RNA-seq reveals conservation of function among the yolk sacs of human, mouse, and chicken

Abstract

The yolk sac is phylogenetically the oldest of the extraembryonic membranes. The human embryo retains a yolk sac, which goes through primary and secondary phases of development, but its importance is controversial. Although it is known to synthesize proteins, its transport functions are widely considered vestigial. Here, we report RNA-sequencing (RNA-seq) data for the human and murine yolk sacs and compare those data with data for the chicken. We also relate the human RNA-seq data to proteomic data for the coelomic fluid bathing the yolk sac.
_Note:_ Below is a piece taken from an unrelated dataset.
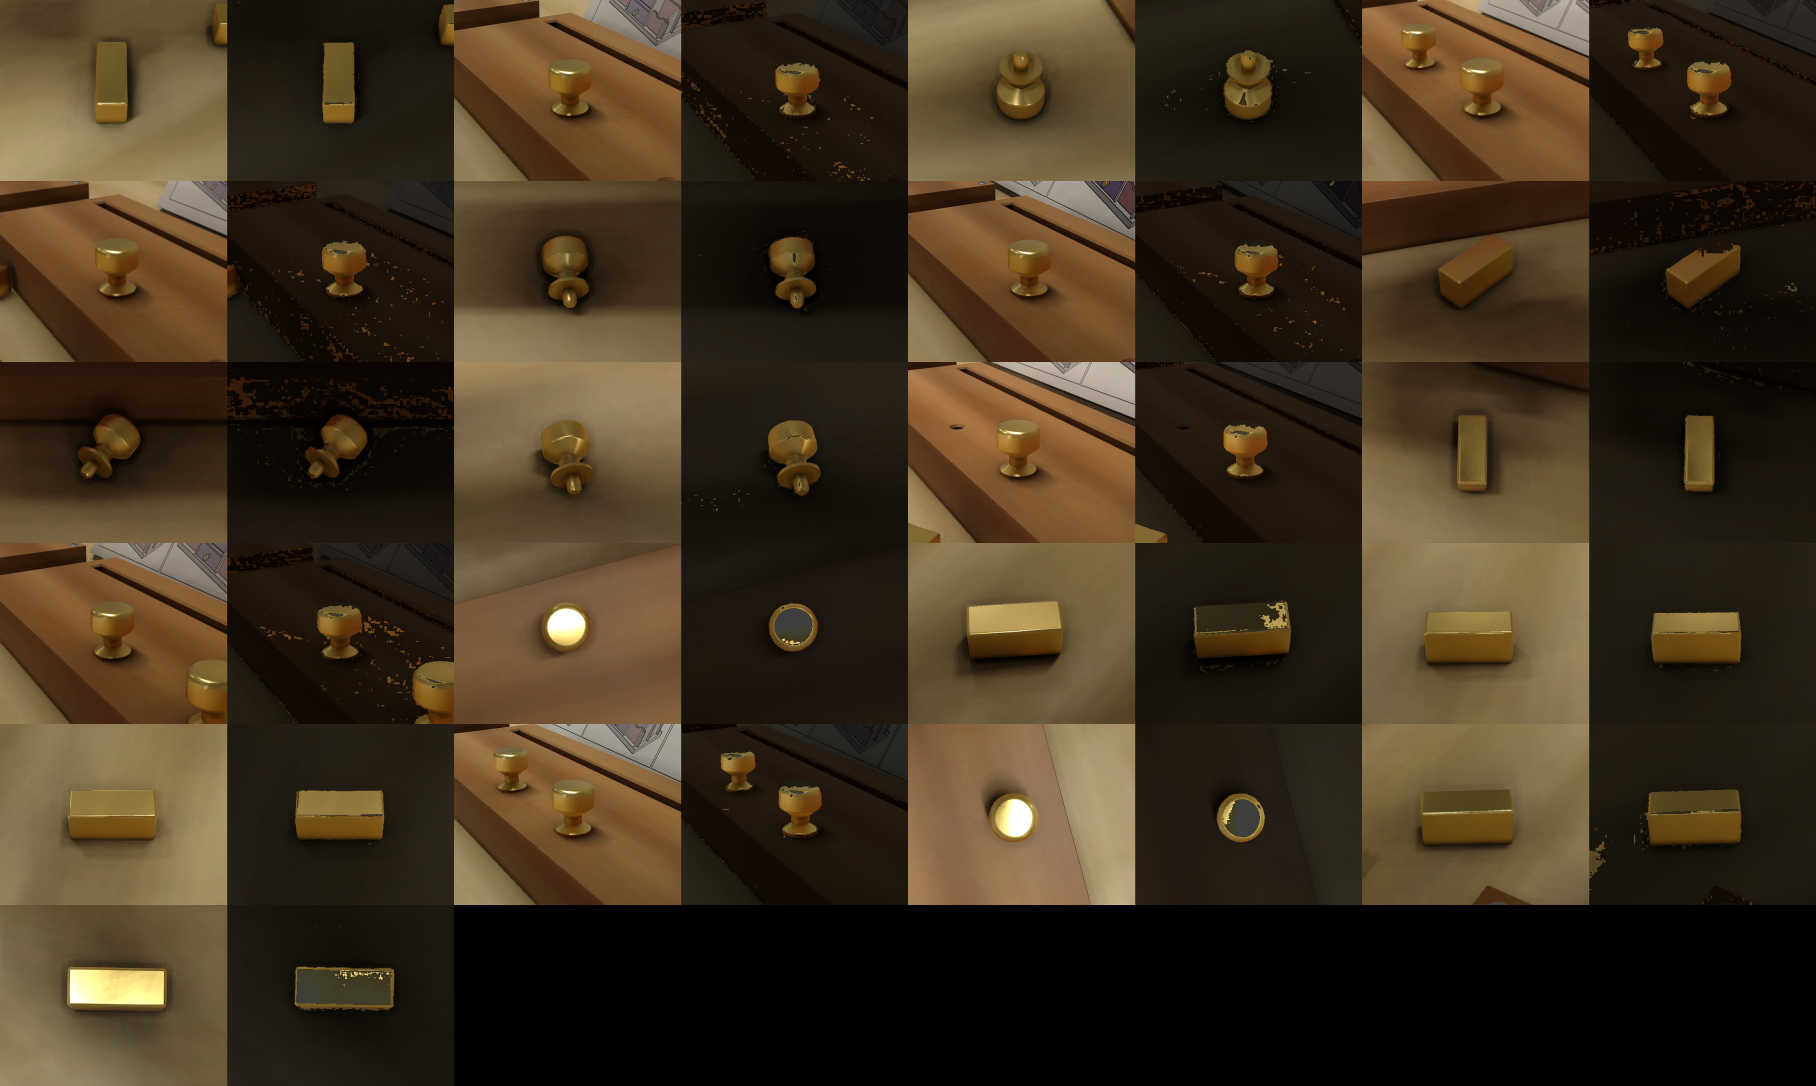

Conservation of transcriptomes across the species indicates that the human secondary yolk sac likely performs key functions early in development, particularly uptake and processing of macro- and micronutrients, many of which are found in coelomic fluid. More generally, our findings shed light on evolutionary mechanisms that give rise to complex structures such as the placenta. We identify genetic modules that are conserved across mammals and birds, suggesting these modules are part of the core amniote genetic repertoire and are the building blocks for both oviparous and viviparous reproductive modes. We propose that although a choriovitelline placenta is never established physically in the human, the placental villi, the exocoelomic cavity, and the secondary yolk sac function together as a physiological equivalent.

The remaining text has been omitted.